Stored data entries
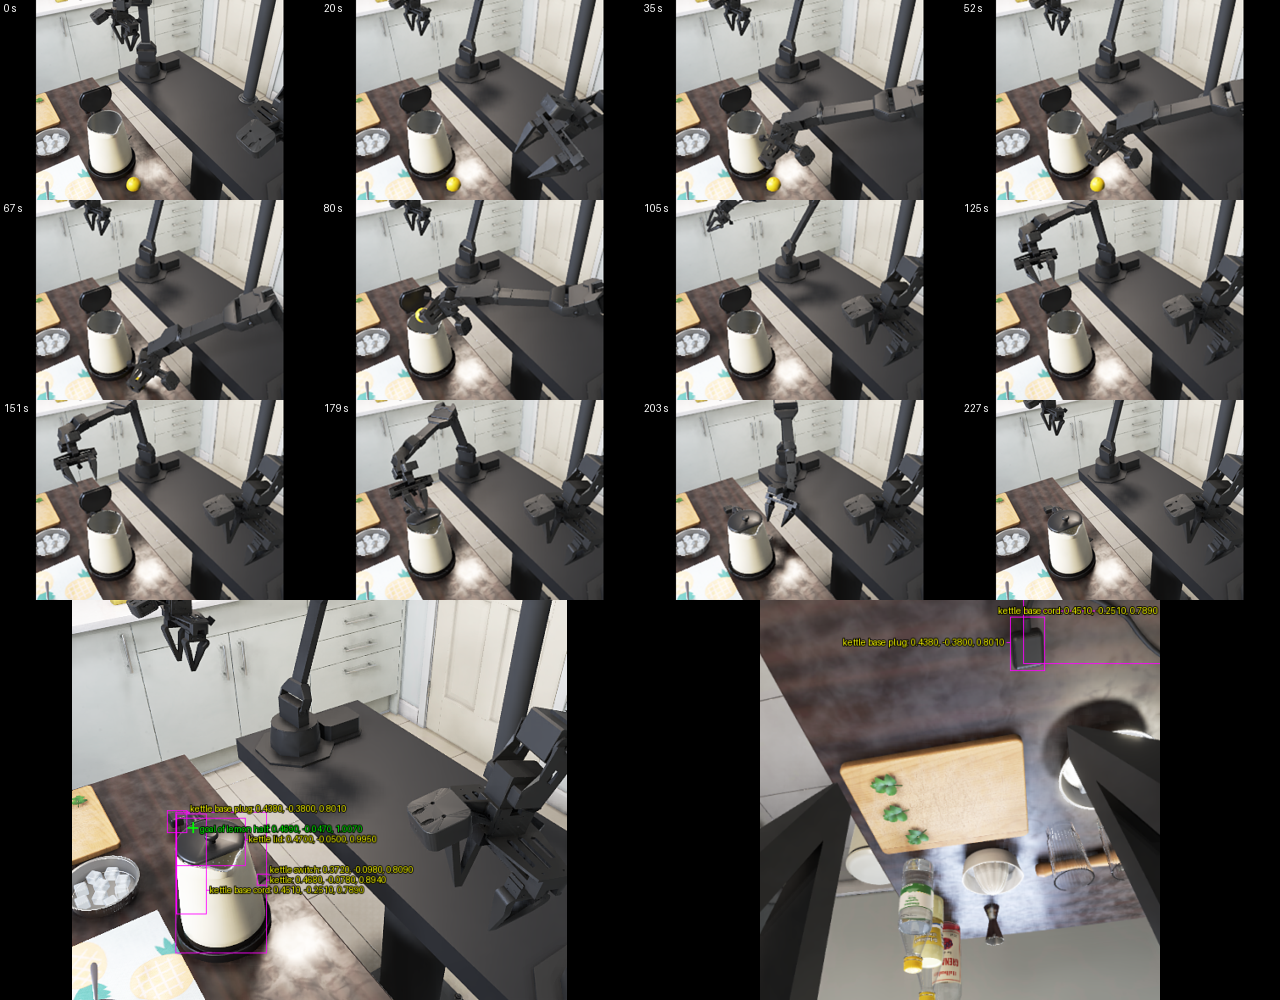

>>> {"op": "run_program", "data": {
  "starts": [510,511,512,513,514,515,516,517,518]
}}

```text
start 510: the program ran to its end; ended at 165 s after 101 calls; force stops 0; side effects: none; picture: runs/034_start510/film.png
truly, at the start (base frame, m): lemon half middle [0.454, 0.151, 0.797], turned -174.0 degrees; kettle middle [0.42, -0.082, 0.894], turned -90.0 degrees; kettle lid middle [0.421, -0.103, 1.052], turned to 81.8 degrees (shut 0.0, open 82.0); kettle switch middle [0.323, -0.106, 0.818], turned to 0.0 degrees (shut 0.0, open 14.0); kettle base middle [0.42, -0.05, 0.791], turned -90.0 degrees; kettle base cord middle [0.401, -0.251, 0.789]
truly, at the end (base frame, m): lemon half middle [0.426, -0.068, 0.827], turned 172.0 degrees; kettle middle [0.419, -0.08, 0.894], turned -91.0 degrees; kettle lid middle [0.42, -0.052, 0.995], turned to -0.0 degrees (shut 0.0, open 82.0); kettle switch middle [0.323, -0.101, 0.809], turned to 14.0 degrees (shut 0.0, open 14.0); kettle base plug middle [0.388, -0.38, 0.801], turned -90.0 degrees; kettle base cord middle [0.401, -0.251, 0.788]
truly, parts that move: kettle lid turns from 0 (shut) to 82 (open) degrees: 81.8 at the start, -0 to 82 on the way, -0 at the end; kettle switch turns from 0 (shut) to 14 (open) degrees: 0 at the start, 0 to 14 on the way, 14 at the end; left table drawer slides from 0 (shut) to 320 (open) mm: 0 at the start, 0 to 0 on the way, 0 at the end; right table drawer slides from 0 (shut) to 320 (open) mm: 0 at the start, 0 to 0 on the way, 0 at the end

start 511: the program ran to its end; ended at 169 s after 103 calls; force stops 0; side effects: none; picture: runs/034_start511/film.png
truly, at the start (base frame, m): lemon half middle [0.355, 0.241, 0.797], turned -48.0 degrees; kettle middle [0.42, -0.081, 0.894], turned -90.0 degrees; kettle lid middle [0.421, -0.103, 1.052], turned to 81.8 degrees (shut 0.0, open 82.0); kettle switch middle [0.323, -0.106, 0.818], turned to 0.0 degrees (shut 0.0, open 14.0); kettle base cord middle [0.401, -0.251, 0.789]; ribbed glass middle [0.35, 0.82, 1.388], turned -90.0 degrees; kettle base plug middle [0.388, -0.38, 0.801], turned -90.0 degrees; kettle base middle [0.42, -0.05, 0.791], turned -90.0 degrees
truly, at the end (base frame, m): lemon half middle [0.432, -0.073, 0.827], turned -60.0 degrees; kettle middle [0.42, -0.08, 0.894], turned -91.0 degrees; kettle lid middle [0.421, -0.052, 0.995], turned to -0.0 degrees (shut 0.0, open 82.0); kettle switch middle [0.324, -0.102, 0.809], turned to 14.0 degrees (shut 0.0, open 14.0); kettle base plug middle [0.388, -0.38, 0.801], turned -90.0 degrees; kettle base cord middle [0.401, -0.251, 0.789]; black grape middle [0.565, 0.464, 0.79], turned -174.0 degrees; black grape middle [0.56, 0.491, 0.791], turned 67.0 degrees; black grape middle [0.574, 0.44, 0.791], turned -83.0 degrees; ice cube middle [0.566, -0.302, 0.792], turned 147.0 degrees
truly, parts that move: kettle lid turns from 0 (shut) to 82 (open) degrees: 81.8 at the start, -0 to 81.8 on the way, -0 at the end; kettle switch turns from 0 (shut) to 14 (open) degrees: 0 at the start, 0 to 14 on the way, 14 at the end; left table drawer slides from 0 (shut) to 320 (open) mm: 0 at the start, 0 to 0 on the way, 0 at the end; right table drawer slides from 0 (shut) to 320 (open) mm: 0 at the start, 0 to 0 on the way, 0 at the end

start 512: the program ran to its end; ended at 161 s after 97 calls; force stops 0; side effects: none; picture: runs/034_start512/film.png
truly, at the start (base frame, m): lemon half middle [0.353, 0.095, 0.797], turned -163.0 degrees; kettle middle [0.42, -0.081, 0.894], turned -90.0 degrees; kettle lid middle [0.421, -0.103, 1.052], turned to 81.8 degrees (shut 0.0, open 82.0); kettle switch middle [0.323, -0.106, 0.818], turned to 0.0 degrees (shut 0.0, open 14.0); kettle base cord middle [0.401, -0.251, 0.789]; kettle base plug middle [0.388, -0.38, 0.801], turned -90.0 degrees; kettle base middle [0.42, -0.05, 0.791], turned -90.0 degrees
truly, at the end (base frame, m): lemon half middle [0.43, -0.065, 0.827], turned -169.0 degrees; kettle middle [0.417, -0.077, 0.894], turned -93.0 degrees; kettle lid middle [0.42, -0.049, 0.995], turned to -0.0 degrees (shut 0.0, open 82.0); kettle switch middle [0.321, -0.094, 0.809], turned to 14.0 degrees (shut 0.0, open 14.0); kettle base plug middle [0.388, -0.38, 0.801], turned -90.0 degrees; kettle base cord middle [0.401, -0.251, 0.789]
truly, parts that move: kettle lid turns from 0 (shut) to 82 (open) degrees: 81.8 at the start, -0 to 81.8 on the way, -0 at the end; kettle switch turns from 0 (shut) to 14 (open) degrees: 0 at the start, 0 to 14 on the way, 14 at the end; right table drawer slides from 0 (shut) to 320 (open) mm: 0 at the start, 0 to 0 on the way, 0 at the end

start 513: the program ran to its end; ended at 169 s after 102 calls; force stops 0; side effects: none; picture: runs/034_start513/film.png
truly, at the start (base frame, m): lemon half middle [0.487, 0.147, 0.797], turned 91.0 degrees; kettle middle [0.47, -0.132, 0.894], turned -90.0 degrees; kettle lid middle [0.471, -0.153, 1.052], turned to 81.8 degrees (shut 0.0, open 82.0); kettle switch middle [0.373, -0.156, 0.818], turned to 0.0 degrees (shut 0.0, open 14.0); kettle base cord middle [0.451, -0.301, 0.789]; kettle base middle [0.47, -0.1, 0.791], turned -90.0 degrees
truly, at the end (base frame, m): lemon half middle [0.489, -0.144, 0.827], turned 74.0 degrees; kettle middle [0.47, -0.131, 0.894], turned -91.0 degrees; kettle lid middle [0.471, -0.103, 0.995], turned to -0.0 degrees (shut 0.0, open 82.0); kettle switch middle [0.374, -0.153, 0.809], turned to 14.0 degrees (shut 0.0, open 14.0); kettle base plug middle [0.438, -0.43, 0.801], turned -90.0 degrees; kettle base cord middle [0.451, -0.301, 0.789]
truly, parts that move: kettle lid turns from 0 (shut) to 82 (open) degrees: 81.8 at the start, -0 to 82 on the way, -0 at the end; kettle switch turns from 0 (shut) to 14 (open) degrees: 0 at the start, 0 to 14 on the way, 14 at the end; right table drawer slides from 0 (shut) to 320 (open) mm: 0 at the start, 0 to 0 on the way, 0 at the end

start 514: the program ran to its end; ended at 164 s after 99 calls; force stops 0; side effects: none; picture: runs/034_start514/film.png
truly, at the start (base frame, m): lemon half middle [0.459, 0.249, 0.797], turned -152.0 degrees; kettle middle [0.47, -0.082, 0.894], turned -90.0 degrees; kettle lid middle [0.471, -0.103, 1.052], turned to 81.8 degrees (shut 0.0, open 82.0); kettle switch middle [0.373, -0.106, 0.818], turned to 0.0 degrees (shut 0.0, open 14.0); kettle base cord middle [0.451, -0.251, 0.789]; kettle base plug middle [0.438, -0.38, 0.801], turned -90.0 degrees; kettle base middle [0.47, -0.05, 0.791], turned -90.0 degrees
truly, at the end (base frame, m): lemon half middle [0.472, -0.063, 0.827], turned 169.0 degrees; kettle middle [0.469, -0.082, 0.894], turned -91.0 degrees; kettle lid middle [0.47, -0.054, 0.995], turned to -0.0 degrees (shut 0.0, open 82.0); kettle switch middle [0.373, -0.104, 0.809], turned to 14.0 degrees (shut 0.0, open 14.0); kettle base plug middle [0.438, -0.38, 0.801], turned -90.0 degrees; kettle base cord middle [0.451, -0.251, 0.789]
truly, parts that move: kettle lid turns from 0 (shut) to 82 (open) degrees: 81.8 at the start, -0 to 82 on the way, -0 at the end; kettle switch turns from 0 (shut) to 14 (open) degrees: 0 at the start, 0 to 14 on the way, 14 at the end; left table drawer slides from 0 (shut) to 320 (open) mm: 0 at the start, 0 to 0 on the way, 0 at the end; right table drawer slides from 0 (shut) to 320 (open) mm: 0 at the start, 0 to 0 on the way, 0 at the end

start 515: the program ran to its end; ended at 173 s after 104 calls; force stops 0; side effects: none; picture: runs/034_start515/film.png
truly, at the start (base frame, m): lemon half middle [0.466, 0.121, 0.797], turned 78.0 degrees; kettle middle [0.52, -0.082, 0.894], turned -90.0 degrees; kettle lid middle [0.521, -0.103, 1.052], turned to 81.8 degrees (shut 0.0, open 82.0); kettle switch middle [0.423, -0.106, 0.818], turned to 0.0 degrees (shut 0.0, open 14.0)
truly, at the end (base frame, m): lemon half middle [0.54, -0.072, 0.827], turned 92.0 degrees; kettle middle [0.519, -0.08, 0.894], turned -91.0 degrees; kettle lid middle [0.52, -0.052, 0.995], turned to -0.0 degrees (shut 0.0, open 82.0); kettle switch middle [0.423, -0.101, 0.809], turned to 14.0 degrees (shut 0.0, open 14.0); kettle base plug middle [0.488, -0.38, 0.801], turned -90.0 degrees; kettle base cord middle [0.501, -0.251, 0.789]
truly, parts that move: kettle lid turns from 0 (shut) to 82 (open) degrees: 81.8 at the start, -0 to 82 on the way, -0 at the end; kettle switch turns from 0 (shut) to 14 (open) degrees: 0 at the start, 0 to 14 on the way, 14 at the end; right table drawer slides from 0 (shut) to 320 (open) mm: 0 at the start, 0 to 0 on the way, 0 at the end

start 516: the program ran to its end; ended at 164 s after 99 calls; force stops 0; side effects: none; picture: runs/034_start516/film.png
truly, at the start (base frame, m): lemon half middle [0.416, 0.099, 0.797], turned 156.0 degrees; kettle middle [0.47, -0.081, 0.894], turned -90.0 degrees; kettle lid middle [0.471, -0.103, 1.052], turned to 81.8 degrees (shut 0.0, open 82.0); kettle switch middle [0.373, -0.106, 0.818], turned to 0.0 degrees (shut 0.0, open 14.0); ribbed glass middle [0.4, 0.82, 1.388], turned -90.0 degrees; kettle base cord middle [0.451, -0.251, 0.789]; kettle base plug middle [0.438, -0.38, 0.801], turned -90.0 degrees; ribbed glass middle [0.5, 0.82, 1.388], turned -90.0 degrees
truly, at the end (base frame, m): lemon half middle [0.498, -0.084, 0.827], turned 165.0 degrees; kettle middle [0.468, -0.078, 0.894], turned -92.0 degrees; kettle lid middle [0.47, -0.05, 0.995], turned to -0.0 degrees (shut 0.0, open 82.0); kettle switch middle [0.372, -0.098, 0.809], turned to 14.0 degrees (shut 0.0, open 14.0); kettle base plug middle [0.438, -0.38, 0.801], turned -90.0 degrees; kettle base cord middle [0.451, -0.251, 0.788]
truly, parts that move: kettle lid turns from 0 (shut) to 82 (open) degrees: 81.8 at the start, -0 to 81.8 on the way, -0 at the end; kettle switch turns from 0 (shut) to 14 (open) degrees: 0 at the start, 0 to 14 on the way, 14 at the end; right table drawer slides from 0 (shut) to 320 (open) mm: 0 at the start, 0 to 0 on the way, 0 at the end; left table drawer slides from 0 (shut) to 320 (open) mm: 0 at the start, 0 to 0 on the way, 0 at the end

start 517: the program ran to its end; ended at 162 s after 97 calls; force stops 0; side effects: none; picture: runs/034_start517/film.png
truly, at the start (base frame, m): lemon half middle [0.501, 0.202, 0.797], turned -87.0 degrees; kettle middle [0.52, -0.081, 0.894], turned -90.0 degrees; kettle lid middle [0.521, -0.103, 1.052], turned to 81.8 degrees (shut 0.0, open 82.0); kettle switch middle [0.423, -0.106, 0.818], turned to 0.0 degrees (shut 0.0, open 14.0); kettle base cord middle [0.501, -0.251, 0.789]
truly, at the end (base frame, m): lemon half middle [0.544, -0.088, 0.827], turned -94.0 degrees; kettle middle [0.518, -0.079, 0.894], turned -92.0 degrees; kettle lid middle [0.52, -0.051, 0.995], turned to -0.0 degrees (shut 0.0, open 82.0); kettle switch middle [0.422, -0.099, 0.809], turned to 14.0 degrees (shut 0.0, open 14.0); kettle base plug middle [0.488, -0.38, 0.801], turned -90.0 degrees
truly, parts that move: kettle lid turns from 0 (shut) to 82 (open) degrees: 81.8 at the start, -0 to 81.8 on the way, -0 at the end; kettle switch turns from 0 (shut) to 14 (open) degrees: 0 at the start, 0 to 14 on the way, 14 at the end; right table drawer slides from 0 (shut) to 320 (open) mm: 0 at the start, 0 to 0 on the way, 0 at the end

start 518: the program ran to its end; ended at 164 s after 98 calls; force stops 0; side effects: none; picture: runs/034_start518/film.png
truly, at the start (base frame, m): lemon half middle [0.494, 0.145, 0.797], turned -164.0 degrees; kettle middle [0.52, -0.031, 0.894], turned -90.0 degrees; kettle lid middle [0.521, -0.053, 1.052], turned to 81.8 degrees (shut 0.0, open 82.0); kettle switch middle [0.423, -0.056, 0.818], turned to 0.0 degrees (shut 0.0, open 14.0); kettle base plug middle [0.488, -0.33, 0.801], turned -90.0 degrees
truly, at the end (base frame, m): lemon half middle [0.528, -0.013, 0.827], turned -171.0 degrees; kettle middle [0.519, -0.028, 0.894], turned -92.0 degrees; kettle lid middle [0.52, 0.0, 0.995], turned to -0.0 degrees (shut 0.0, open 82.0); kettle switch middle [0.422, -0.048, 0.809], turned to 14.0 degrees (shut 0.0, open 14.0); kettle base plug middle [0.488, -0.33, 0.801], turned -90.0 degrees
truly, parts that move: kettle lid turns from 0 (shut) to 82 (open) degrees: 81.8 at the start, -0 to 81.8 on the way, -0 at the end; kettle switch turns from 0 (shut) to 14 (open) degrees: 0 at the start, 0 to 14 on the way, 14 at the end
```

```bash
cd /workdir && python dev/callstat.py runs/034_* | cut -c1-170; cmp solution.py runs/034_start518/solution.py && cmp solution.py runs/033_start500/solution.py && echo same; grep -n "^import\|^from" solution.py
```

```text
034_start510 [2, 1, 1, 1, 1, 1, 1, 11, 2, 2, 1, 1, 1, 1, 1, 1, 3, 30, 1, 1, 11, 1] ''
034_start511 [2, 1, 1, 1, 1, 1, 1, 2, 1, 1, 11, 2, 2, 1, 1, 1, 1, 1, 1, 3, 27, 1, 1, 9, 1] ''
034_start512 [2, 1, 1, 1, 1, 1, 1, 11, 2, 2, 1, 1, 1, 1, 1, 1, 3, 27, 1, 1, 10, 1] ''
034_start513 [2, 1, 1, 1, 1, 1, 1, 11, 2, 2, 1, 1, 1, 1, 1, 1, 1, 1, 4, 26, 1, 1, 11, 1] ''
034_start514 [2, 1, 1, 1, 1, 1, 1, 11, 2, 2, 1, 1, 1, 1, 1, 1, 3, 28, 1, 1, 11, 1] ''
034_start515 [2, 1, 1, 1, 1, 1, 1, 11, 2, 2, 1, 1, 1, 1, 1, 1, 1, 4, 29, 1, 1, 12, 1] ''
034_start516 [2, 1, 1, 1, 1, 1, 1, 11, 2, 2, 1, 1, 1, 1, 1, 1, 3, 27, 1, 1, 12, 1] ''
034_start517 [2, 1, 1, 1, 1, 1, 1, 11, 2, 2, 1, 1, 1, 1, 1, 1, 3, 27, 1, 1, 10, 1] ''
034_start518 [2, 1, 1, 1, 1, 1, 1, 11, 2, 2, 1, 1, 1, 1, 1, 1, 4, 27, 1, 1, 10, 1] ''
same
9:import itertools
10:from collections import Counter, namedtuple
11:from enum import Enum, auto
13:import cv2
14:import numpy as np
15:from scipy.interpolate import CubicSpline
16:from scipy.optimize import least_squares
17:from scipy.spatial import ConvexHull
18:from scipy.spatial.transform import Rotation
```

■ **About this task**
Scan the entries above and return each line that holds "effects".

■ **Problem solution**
start 510: the program ran to its end; ended at 165 s after 101 calls; force stops 0; side effects: none; picture: runs/034_start510/film.png
start 511: the program ran to its end; ended at 169 s after 103 calls; force stops 0; side effects: none; picture: runs/034_start511/film.png
start 512: the program ran to its end; ended at 161 s after 97 calls; force stops 0; side effects: none; picture: runs/034_start512/film.png
start 513: the program ran to its end; ended at 169 s after 102 calls; force stops 0; side effects: none; picture: runs/034_start513/film.png
start 514: the program ran to its end; ended at 164 s after 99 calls; force stops 0; side effects: none; picture: runs/034_start514/film.png
start 515: the program ran to its end; ended at 173 s after 104 calls; force stops 0; side effects: none; picture: runs/034_start515/film.png
start 516: the program ran to its end; ended at 164 s after 99 calls; force stops 0; side effects: none; picture: runs/034_start516/film.png
start 517: the program ran to its end; ended at 162 s after 97 calls; force stops 0; side effects: none; picture: runs/034_start517/film.png
start 518: the program ran to its end; ended at 164 s after 98 calls; force stops 0; side effects: none; picture: runs/034_start518/film.png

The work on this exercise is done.